Payabakal adalah salah satu desa di Kecamatan Gelumbang Kabupaten Muara Enim Propinsi Sumatera Selatan. Penduduk desa Payabakal ber-etnis Belida, dalam Bahasa sehari hari nama desa ini biasa disebut dengan PayabEkal. Paya memiliki makna yang sama dengan Rawang yang berarti rawa rawa, Bakal atau BEkal (hurup E nya dilafalkan seperti hurup E pada kata Ember) bermakna Cikal Bakal. Entahlah kenapa desa ini dinamai demikian, mungkin dulunya disanalah peradaban bermula, karena di jaman dulu sebelum ada moda transportasi darat karena memang belum ada sarana jalan yang memadai, lalu lintas manusia dan barang semata mata mengandalkan moda angkutan sungai.  Dari sungai ke rawa rawa dari rawa rawa naik ke daratan.

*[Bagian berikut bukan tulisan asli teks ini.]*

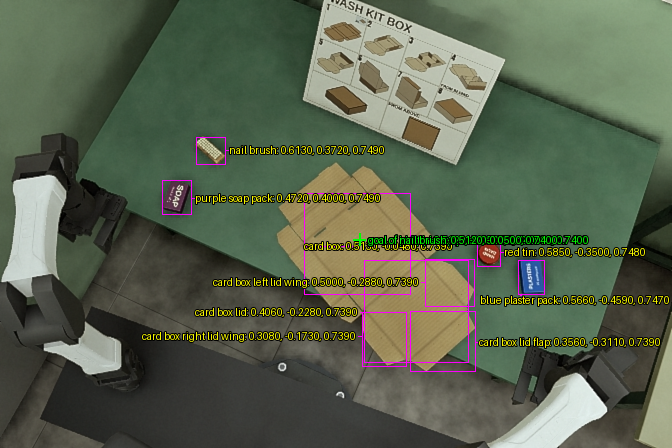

Sort Story about Payabakal

Jarak antara Desa Payabakal ke Kelurahan Gelumbang sebagai ibukota kecamatan tidaklah terlalu jauh.  Hingga tahun 1990-an anak anak di desa ini yang sudah lulus SD harus melanjutkan sekolah ke kelurahan Gelumbang karena belum tersedianya SMP di desa mereka, sebagian dari anak anak tersebut pulang pergi dari kampung mereka sebagian lagi indekos di rumah rumah penduduk di Kelurahan Gelumbang. Anda bisa bayangkan anak anak yang baru lulus SD sudah harus pisah dari orang tua demi melanjutkan pendidikan, atau harus menggenjot sepeda sejak subuh buta untuk berangkat sekolah. Di masa itu meski jaraknya tidak terlalu jauh namun karena begitu buruknya kondisi jalan raya dan tidak tersedianya moda angkutan umum membuat mereka harus berangkat naik sepeda sejak dini dari rumah mereka agar tidak terlambat tiba disekolah.  Dan kondisi jalan akan jauh lebih buruk lagi bila hujan tiba apatah lagi bisa musim hujan.

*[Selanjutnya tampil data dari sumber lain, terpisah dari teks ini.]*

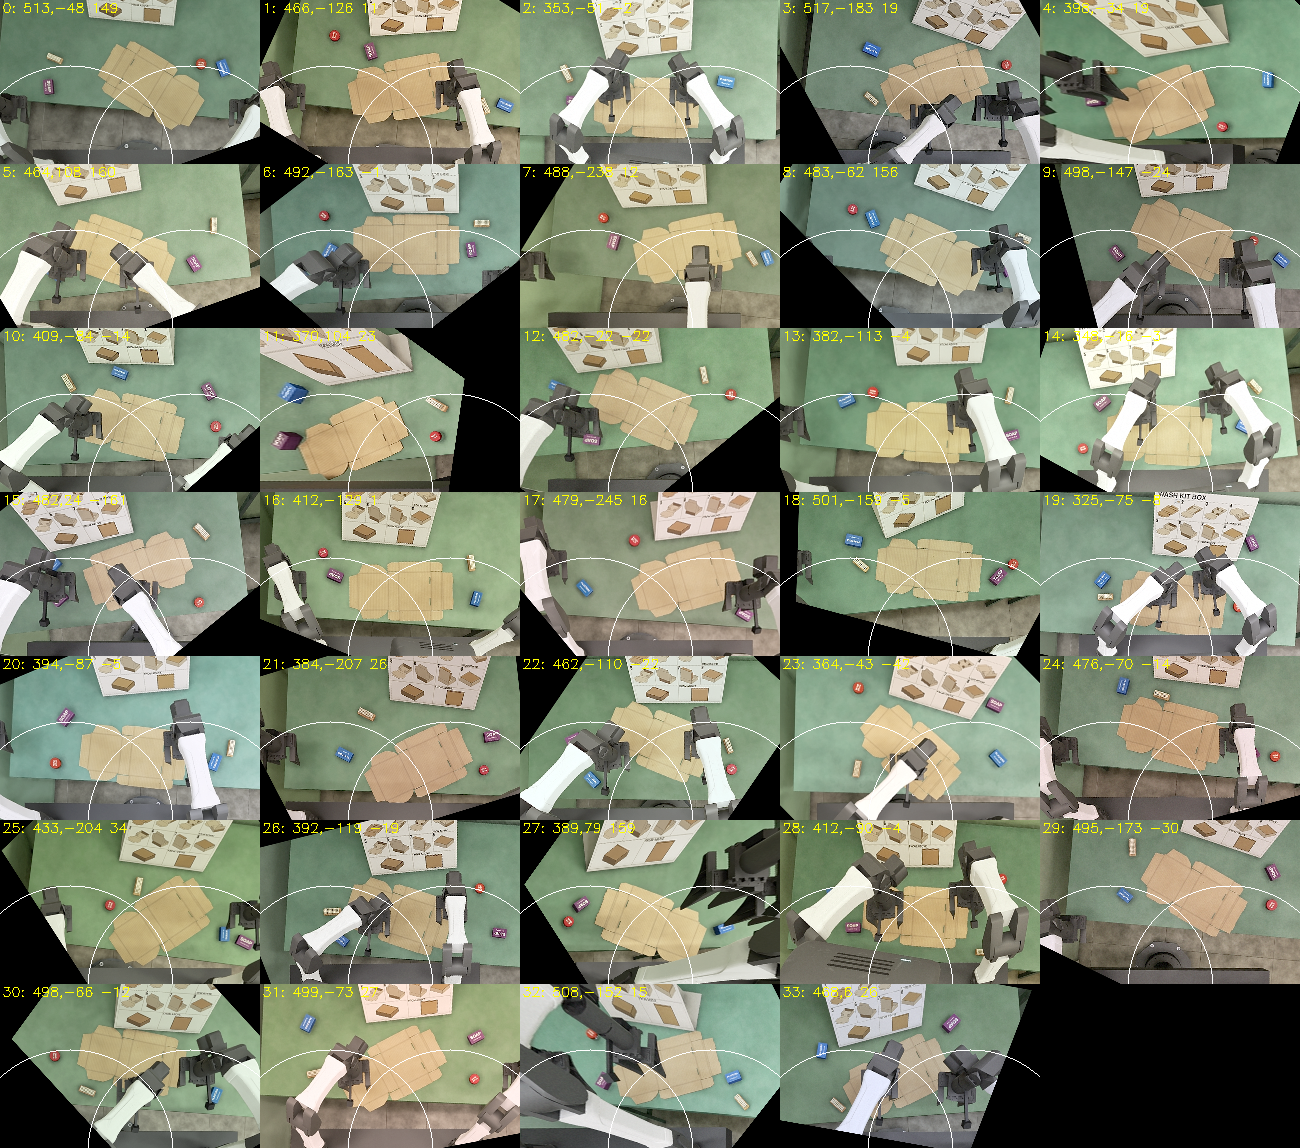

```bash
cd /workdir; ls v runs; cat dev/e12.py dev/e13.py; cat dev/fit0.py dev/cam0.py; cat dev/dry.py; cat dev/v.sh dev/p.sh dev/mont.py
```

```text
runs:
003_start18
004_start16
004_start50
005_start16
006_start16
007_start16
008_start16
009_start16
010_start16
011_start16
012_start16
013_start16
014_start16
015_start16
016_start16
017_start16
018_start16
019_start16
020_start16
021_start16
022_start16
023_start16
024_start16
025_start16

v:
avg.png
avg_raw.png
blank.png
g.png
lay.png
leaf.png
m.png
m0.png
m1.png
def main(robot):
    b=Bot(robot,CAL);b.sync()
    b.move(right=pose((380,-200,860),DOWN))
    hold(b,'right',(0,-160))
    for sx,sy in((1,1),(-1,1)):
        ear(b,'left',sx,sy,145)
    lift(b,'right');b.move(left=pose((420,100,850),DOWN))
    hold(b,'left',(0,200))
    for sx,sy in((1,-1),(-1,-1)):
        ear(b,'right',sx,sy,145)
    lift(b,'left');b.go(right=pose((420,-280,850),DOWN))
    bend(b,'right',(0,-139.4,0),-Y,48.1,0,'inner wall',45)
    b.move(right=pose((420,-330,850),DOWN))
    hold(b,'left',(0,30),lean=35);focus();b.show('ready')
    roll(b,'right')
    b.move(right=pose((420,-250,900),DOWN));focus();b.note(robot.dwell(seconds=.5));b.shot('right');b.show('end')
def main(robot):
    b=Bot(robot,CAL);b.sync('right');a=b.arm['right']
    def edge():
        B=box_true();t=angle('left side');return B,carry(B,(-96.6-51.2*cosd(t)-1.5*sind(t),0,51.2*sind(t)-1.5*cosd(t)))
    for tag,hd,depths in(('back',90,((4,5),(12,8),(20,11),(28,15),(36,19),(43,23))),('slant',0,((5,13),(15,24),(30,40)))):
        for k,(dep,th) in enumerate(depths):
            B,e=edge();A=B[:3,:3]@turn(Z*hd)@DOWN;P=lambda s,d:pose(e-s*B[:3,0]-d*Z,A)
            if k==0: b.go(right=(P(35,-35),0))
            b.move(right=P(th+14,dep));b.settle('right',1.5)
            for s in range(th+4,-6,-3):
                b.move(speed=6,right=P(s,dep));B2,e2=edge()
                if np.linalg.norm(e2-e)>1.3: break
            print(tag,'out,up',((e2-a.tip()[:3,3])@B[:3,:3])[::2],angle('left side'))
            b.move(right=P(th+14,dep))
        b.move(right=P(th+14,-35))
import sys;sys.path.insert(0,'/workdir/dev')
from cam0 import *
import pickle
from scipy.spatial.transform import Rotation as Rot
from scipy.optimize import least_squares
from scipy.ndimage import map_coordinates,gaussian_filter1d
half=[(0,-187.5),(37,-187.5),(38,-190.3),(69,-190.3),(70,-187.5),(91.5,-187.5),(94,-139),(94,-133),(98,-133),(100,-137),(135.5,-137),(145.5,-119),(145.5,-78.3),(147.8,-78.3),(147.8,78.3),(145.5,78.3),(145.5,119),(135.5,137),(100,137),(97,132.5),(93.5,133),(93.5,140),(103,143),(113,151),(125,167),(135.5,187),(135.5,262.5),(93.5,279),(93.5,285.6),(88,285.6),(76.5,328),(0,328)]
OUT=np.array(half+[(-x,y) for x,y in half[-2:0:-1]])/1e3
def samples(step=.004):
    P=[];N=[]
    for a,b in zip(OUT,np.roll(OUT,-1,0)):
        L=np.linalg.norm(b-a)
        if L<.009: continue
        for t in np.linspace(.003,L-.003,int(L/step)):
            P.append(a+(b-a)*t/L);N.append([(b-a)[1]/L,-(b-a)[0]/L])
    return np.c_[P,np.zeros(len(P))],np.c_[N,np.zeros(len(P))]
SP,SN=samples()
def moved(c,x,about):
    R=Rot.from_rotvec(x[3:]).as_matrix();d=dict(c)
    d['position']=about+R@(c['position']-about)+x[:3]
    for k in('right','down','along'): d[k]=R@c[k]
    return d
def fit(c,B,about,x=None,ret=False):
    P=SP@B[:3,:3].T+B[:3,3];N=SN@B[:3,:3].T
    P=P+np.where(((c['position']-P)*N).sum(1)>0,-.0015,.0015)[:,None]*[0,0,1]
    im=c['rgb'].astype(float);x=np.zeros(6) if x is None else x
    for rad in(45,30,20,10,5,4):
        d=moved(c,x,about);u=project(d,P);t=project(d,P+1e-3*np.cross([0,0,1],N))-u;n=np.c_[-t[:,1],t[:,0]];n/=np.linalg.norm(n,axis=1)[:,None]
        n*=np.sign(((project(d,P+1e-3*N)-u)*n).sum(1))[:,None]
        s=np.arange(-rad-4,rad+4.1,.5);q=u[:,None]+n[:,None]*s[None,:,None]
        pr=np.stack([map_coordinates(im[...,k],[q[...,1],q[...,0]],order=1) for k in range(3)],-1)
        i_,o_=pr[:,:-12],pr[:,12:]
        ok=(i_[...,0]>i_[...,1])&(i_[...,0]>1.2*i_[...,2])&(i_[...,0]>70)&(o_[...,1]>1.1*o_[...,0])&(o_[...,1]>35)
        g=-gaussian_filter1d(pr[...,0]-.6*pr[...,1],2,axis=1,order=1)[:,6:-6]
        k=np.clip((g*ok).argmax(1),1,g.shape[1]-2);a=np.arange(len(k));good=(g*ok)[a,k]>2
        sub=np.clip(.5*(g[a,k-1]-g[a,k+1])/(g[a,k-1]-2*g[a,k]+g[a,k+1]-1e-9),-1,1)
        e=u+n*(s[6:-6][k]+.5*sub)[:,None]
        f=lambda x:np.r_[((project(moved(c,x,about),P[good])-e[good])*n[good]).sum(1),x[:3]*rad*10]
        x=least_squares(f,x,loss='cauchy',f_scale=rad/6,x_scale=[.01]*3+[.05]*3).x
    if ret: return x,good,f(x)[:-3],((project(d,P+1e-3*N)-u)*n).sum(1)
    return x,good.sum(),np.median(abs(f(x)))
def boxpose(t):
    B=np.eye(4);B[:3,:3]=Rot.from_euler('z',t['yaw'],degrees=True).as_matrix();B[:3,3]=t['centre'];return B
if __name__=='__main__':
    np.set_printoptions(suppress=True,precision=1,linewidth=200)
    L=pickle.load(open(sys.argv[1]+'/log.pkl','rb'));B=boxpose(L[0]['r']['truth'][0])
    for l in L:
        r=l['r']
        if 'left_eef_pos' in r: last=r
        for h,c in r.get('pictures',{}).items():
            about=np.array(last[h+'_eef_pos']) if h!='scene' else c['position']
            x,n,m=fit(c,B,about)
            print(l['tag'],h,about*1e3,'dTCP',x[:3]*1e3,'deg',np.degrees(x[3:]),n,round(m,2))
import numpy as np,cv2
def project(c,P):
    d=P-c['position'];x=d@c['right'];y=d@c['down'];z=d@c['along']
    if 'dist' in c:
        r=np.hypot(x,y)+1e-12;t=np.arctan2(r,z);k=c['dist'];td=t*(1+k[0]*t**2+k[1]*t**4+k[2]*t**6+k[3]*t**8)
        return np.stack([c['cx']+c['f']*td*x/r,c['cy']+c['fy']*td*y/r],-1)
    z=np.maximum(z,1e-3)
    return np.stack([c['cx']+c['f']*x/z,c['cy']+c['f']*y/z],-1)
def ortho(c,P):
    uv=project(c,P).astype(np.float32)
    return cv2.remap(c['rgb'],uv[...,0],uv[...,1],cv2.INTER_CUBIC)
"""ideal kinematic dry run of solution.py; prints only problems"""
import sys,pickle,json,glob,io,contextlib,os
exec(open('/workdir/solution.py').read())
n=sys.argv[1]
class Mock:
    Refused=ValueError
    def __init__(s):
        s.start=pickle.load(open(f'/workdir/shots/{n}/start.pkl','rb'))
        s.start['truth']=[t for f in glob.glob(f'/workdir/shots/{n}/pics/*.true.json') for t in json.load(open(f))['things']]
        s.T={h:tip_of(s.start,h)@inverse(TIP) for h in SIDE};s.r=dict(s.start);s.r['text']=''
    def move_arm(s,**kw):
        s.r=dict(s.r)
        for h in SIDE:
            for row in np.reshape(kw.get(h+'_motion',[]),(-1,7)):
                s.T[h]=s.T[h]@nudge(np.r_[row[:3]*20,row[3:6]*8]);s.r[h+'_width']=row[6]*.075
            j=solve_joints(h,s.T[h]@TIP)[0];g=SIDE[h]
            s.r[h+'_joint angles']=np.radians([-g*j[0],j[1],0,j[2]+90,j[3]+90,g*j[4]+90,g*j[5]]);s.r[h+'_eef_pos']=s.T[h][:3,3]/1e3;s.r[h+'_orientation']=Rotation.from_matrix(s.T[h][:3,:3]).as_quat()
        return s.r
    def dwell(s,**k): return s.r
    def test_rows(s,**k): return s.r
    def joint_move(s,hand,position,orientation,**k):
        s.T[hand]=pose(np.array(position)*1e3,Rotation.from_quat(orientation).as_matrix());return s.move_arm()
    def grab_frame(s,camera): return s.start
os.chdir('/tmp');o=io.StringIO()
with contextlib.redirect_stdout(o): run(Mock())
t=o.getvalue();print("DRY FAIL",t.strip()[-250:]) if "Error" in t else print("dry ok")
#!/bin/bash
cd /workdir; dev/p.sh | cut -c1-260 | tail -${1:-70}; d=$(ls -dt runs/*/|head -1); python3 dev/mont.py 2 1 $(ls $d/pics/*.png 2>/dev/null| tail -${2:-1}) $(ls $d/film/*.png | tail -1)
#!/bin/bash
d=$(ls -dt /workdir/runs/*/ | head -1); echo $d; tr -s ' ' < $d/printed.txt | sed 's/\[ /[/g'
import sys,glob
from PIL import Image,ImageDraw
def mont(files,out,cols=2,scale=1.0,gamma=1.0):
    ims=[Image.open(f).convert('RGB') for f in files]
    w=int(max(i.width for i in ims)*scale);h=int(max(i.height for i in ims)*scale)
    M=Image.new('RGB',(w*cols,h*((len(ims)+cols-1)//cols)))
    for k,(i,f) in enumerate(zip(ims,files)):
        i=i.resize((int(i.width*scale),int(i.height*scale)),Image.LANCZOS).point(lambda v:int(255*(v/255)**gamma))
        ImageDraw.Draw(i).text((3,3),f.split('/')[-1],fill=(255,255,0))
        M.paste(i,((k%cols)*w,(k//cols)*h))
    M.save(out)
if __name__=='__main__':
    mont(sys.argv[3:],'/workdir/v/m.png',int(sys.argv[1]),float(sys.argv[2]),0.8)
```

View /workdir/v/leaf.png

Hanya melintas. Belum sempat singgah.
Anak anak Desa Payabakal di masa itu termasuk lebih beruntung dibandingkan dengan anak anak dari desa yang lebih terpencil dari ibukota kecamatan, tidak ada pilihan bagi mereka untuk melanjutkan sekolah selain harus indekos. Wilayah kecamatan Gelumbang dimasa itu luasnya berkali kali lipat dari saat ini dengan hanya satu gedung SMP, seberapa luaskah wilayah kecamatan-nya ?, anda bisa membayangkan bila satu kecamatan Gelumbang itu kini sudah dimekarkan menjadi 6 kecamatan atau setara dengan ukuran luas rata rata satu kabupaten Di pulau Jawa.

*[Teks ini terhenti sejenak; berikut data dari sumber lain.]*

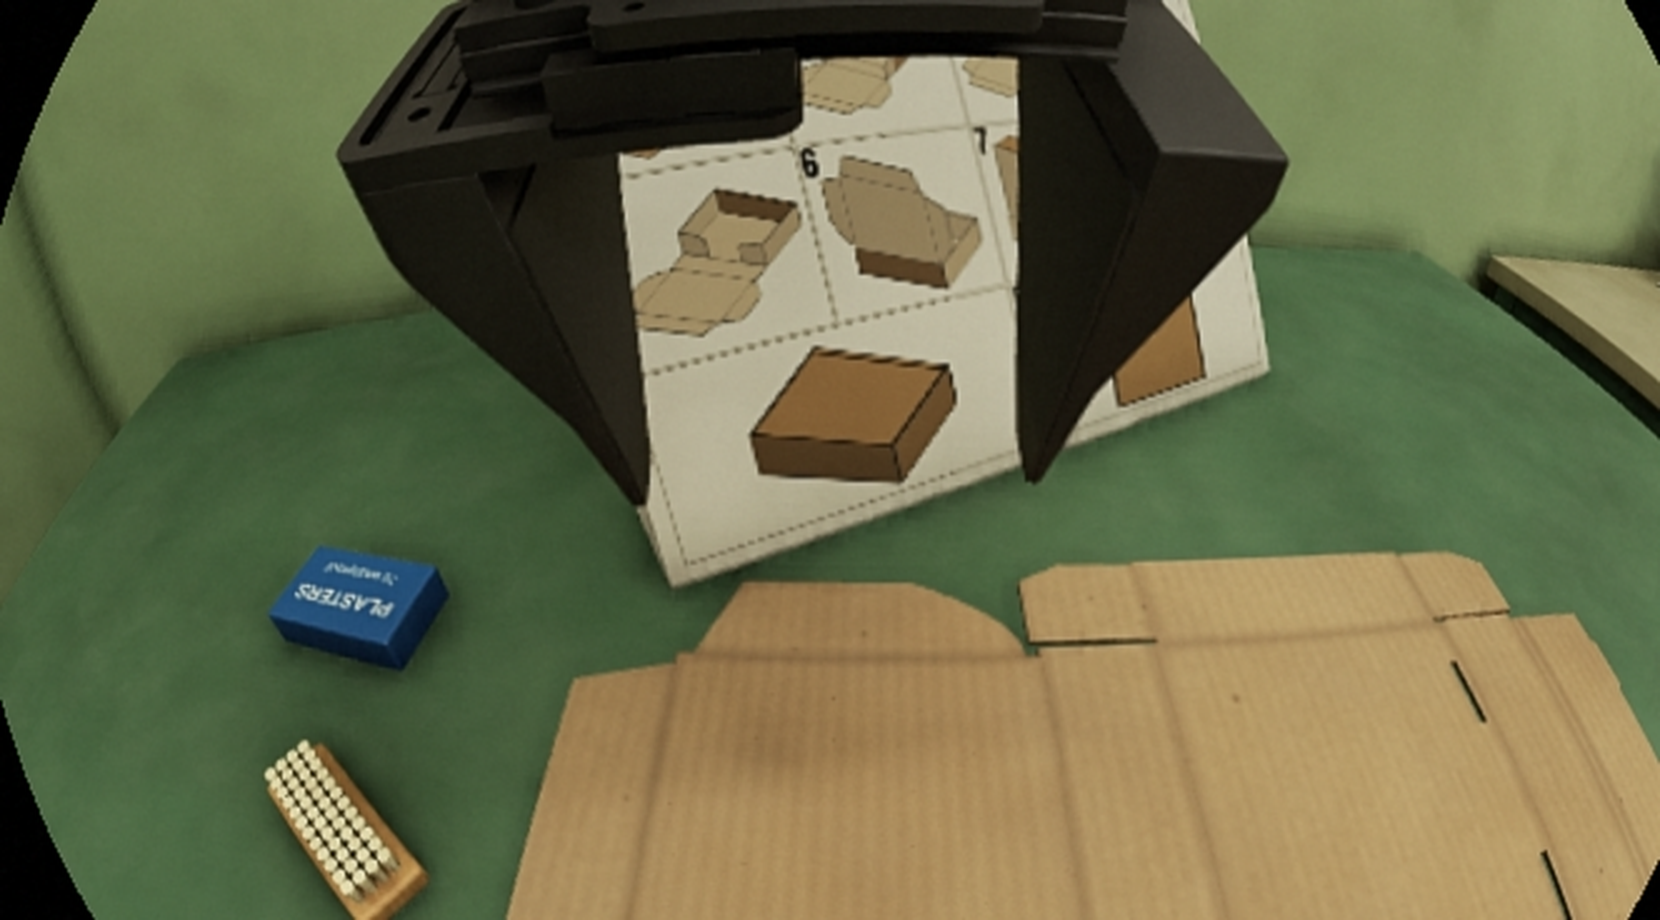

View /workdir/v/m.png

Sebagian besar penduduk desa Payabakal bermata pencaharian sebagai petani karet, penduduk desa ini dan desa desa lainnya (termasuk desa Sigam yang masjid nya sudah sajikan diposting sebelumnya) sempat menikmati manisnya “duit getah” atau uang hasil penjualan getah karet ketika pasaran karet dunia sedang booming sehingga harga karet meroket, dimasa itu tak sulit bagi sebagian orang tua untuk membelikan sepeda motor baru untuk anak anak mereka sekolah sehingga tidak perlu lagi menggenjot sepeda sejak pagi buta. Namun ketika harga karet merosot dan terus melorot, roda perekonomian-pun kembali lesu.

Merombak menara

Masjid Darussalam Payabakal

Saya belum sempat singgah ke Masjid ini, foto foto yang saya tampilkan adalah foto foto tahun 2013 yang lalu ketika melintas disana sambil menikmati suasana sore malalui jalanannya yang tak lagi berlumpur seperti masa yang dulu, sekalian menapak tilas masa lalu. Pastinya saat ini bangunan masjidnya sudah berubah, paling tidak renovasi pada menaranya semestinya sudah selesai dan sudah tampil lebih indah. Siapapun diantara anda yang membaca tulisan ini dan memiliki update terbaru tentang masjid ini dan sudi untuk berbagi, kami persilahkan untuk berbagi di kolom komentar atau ber-email ke bujanglanang@gmail.com.  

Masjid Darussalam Payabakal di Google Map


Foto satelit Desa Payabakal sudah muncul di google maps tahun 2016 seperti terlihat di atas. Tampak desa Payabakal yang tidak terlalu luas masih hijau royo royo kebun karet disekitarnya. Posisi Masjid Darussalam (tanda balon merah) ada disisi jalan utama yang menghubungkan Desa Payabakal dengan Kelurahan Gelumbang di sebelah timur dan Desa Kartamulia disebelah barat.

Nih ujung menaranya yang sedang dirombak
Tembok nama hasil KKN mahasiwa mahasiswi Universitas Sriwijaya.